A fair literature has already appeared upon epidemic influenza from the many countries and regions over which the present pandemic (1918) has swept. These reports by various authors are offered from different viewpoints, some investigators being impressed with certain features which they bring into marked prominence in their reports. It thus happens that up to the present there is a decided lack of uniformity in the opinions expressed upon different phases of the subject. The nature of the pathology of the past epidemic has given rise to many expressions of opinion as well as dogmatic statements, which are found to differ from those of others. It seems to us that this apparent confusion arises partly through the somewhat different characteristics of the disease as it has made its appearance in different centers. We hear it repeatedly stated that the types found in different military camps and urban communities were quite unlike those of other regions. It is evident that such differences in the clinical course actually did exist and that the epidemic though having a common foundation upon which the disease process was built differed in what might be looked upon as symbiotic complications during the early and acute stages. Differences in the nature of the findings in various communities also probably lay in the fact that the bacterial flora associated with the causative agent of influenza was quite different in different regions. We mention this here so that a full appreciation will be obtained for the differences in the pathological characters of the disease as they are found in one region or another. We appreciate, of course, that if the concomitant bacterial flora associated with the underlying cause of influenza, differs in different regions, so, too, will the bodily reactions differ within certain degrees. We are becoming more familiar with different types of bacteria, and the resulting inflammatory reaction which is often unique or at least particular, and that not uncommonly the nature of the inflammatory process suggests the type of bacterium involved.
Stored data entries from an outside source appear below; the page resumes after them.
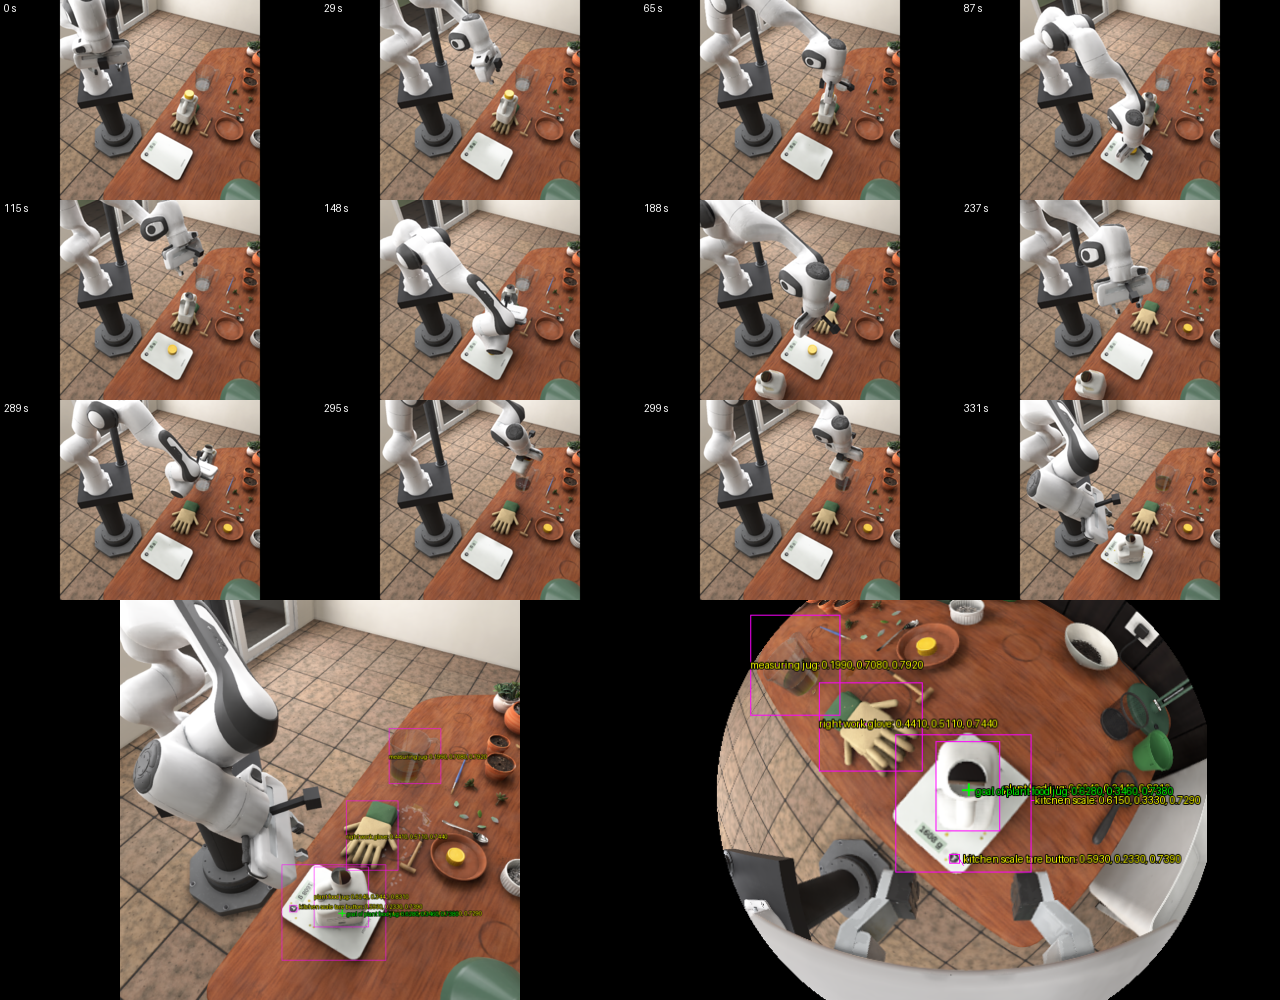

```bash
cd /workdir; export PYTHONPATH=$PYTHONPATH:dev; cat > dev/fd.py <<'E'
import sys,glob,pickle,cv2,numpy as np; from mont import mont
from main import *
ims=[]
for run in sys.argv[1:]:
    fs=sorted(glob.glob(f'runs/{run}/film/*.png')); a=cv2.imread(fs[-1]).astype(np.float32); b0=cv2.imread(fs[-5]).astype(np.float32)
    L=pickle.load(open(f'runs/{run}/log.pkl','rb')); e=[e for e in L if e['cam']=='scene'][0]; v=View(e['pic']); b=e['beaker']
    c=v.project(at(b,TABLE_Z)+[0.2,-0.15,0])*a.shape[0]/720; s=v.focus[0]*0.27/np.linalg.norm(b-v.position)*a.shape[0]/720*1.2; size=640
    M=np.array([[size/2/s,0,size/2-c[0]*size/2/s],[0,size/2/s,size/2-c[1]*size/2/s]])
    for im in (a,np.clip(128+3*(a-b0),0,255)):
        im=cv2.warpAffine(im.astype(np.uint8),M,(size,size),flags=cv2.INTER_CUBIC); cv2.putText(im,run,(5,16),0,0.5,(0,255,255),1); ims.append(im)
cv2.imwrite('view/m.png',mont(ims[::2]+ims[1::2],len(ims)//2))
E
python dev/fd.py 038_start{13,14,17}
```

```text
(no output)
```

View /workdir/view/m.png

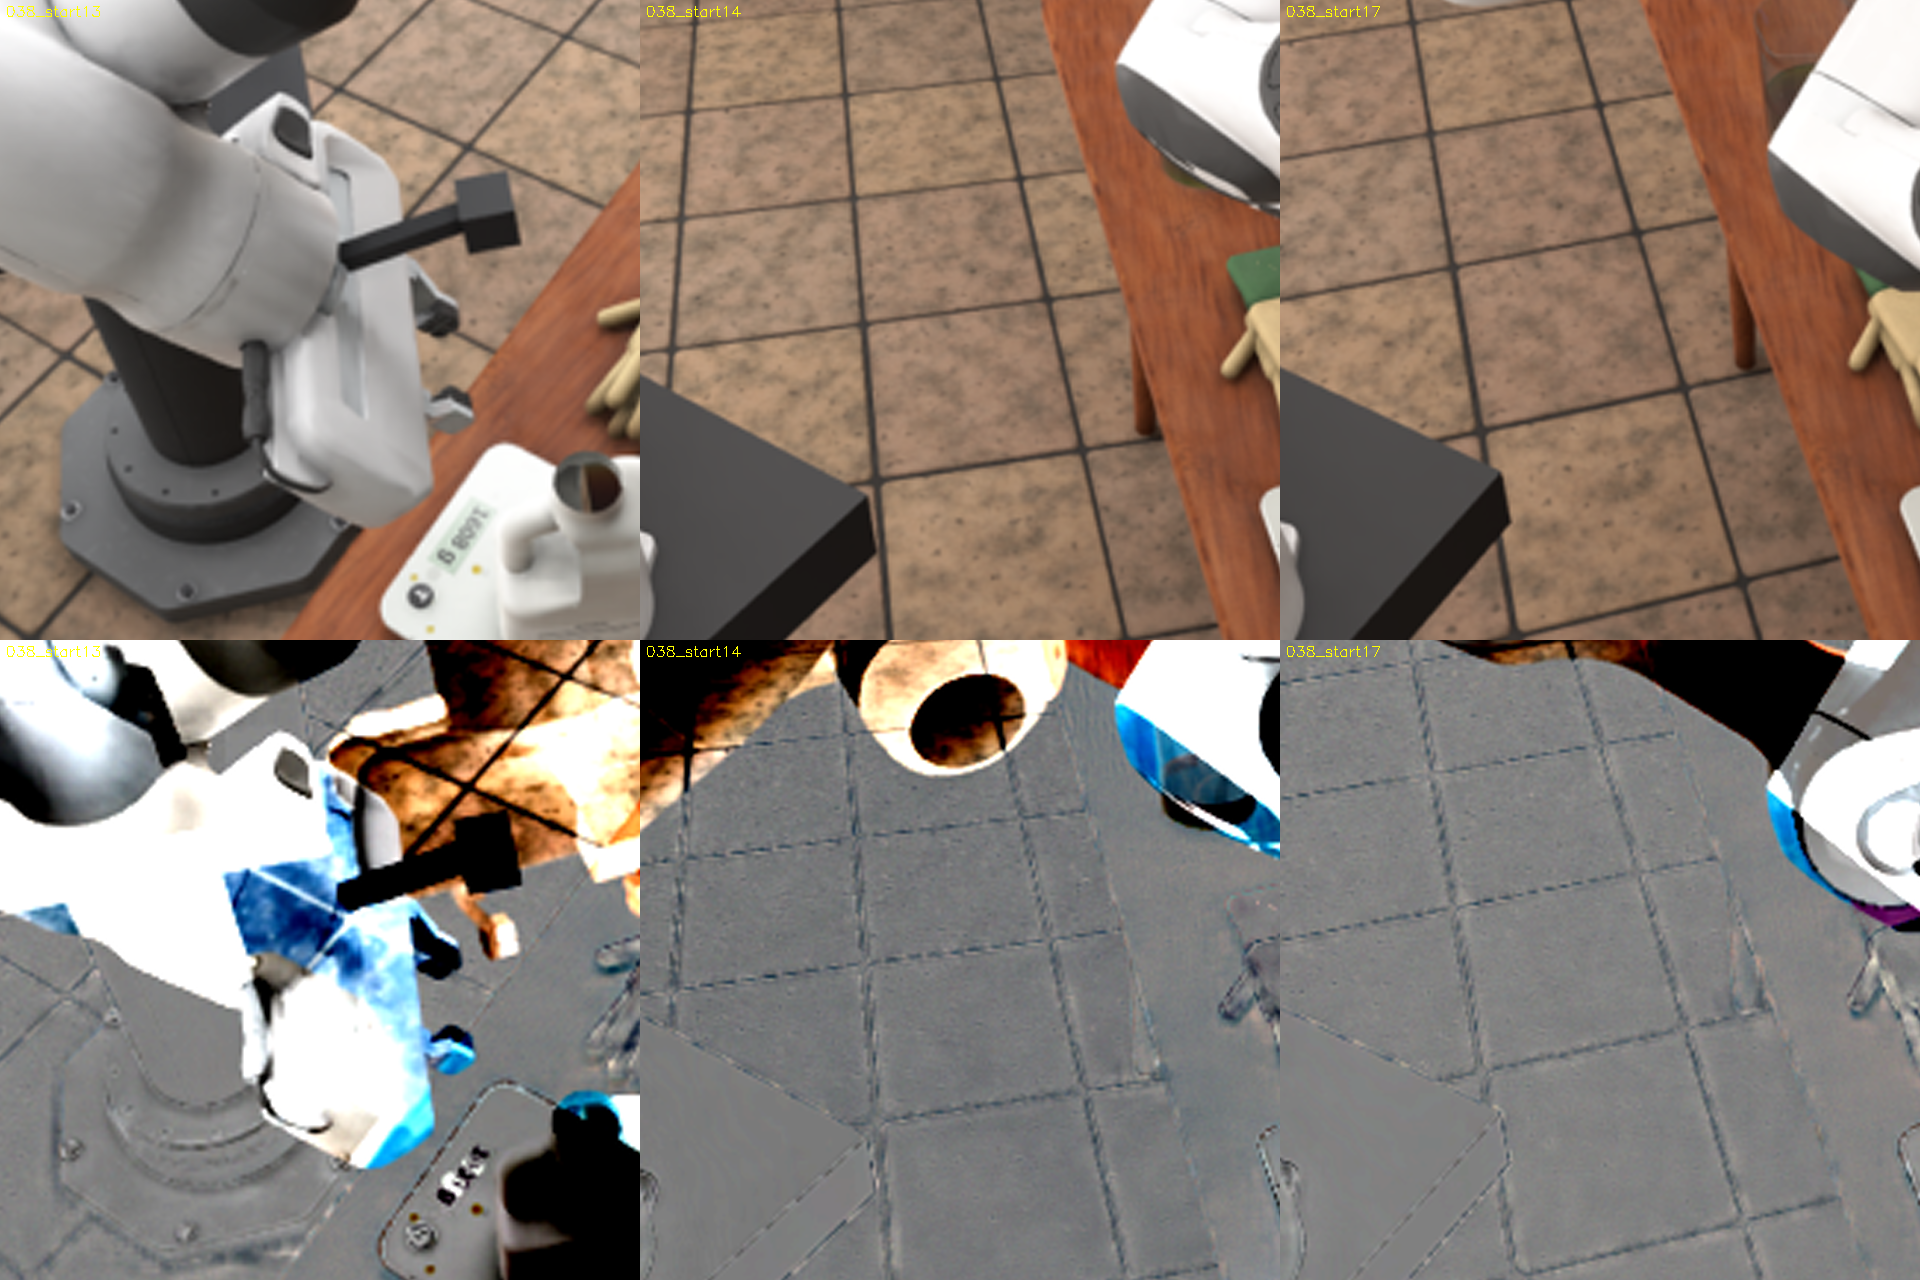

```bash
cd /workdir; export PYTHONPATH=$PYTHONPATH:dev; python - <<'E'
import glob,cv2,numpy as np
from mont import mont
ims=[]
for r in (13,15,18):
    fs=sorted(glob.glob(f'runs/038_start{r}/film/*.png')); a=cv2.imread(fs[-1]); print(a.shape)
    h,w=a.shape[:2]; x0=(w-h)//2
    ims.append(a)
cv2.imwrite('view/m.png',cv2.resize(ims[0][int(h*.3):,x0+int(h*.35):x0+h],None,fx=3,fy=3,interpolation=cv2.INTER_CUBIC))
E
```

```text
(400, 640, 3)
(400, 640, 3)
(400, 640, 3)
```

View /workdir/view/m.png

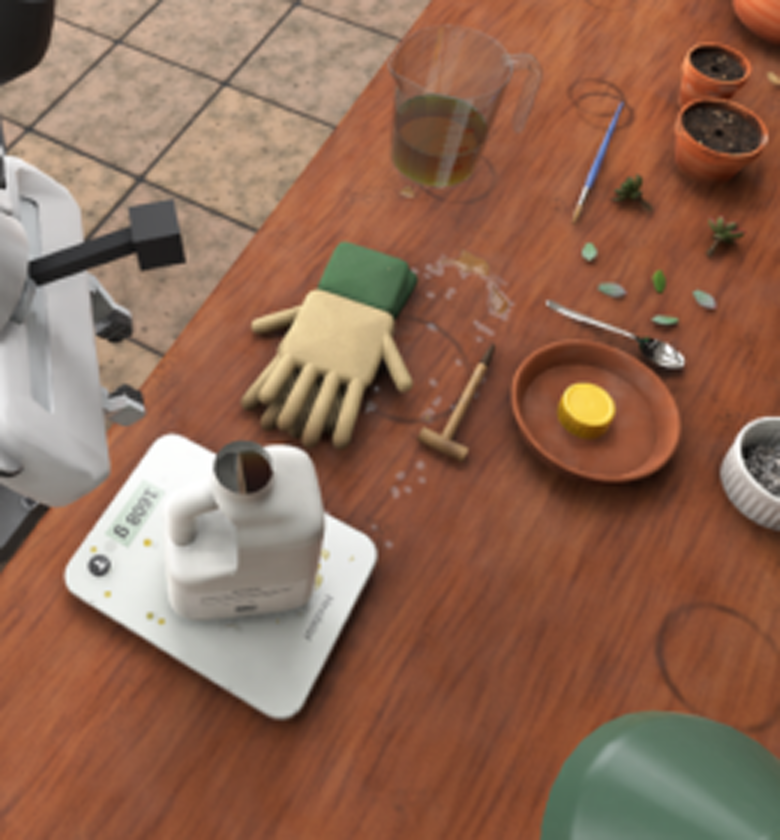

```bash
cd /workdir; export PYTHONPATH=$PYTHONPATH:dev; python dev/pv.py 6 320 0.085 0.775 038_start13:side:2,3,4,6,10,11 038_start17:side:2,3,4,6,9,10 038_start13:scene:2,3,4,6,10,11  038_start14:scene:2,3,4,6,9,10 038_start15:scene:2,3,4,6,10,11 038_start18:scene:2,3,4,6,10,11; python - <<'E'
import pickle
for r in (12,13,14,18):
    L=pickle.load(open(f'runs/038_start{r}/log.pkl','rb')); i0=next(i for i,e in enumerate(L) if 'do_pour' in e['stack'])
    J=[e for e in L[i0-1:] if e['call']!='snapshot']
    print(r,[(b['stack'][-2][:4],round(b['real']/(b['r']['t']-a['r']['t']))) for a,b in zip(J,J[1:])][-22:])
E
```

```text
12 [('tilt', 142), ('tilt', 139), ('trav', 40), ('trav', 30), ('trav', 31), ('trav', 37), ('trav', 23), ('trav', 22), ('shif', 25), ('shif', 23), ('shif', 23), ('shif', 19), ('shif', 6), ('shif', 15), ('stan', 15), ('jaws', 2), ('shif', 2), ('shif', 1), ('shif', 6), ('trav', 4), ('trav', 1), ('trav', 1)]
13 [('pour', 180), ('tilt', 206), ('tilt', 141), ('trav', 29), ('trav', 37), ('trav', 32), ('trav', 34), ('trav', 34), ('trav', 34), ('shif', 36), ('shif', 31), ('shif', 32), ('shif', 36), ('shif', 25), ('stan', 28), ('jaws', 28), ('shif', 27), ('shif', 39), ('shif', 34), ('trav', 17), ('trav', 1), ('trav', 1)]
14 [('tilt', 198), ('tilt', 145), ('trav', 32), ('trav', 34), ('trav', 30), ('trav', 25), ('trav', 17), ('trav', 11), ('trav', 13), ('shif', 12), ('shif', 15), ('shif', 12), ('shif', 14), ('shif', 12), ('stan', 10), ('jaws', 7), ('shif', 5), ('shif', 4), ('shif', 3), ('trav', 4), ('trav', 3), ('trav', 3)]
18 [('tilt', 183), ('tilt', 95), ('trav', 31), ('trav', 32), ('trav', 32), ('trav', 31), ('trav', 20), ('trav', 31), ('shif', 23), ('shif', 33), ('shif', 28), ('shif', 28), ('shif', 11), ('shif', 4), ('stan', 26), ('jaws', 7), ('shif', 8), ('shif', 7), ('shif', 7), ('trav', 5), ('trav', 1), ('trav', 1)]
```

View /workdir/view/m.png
This argument, of course, must not be driven too far, for we well know that the same micro-organisms under different conditions can cause types of inflammatory reactions wholly divergent.

In as much as our observations are confined to a particular group of cases and the study of these was undertaken during the five weeks of the acute epidemic, these results are not to be compared with the collected statistics on influenza as they shall be made over a period beginning with the onset of the epidemic and ending with the last vestiges remaining after months or it may be years of time. Our observations are to be considered only in the light of the events taking place during the height of an epidemic wave. In as much as influenza presents itself during an epidemic in different forms, we shall again mainly limit the report upon our investigations of those cases having respiratory lesions. Our acute observations were made upon the tissues of those who had died of this disease. It is impossible, or nearly so, to fully study the tissues of those with lesser lesions and who recover. Hence, if we divide the influenza cases into those (1) without pulmonary lesions and (2) those with pulmonary lesions, we must state that all of our cases coming to autopsy fall in the second group. It is true that one of these having pulmonary lesions was not brought to his fatal termination by them but by a septicæmia arising in the middle ear. He had distinct lesions in his lungs. In other words, our autopsy material represents epidemic influenza in which the lung was definitely involved in an inflammatory state. In all but one of these the pulmonary lesion was the cause of death.

No doubt, if opportunity had presented itself to follow a large epidemic through months of its progress, during which late complications in various portions of the body would make their appearance, our analysis would give a different picture and the pulmonary factor for the fatal termination would not be in such prominence.